Selon plusieurs témoins, le responsable du centre de détention aurait même abattu trois migrants qui essayaient d’ouvrir les portes de leurs hangars pendant l’attaque. Des accusations que ce dernier nie catégoriquement. Le département de lutte contre l’immigration illégale de la Libye qui supervise le centre a confirmé que les portes des hangars étaient fermées pour éviter la fuite des réfugiés et migrants.
Pour l’envoyé spécial de l’ONU en Libye, Ghassan Salamé qui prône le respect effectif de l’embargo sur les armes, le drame de Tajoura illustre tragiquement à quel point l’utilisation des armes aériennes est devenu systématique dans le conflit en question. Il met également un accent particulier sur les conséquences et dangers des interférences étrangères sur la population civile.

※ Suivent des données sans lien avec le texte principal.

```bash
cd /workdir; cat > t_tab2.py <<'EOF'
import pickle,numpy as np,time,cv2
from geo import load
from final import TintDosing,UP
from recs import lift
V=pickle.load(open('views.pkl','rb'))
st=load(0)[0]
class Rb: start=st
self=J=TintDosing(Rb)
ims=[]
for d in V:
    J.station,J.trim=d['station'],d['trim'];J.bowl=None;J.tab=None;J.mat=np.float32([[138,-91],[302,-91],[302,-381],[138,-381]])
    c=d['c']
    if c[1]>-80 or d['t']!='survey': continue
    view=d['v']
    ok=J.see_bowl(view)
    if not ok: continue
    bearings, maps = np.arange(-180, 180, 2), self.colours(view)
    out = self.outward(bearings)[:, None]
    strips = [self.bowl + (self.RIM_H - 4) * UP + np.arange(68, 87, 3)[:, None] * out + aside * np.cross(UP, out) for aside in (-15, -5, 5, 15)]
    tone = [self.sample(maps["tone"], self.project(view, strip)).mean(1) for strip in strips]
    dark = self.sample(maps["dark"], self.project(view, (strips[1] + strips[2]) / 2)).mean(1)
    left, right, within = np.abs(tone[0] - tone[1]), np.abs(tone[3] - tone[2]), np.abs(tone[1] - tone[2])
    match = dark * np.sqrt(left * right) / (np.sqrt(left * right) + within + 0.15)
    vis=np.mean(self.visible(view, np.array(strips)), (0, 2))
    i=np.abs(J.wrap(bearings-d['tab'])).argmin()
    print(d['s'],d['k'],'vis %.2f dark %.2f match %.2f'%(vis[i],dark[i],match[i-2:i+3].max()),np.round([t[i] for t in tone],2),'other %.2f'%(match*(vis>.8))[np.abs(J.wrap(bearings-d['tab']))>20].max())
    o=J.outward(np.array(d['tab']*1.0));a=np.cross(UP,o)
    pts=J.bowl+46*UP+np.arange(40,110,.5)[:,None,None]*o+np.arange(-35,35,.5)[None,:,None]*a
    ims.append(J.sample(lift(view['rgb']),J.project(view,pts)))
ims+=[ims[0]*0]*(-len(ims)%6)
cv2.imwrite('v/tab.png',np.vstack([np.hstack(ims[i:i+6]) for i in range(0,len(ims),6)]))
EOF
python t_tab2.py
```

Les Nations Unies dénoncent, en outre, l’impunité autour de cette attaque ; l’une des plus criminelles depuis que le Maréchal libyen Haftar avait lancé, en avril 2019, l’offensive pour prendre Tripoli. La Haut-Commissaire onusienne, Michelle Bachelet, demande aux différentes parties de mener des enquêtes indépendantes pour identifier les auteurs de l’attaque aérienne afin qu’ils répondent de leurs actes, qui s’assimile fort bien à un crime de guerre.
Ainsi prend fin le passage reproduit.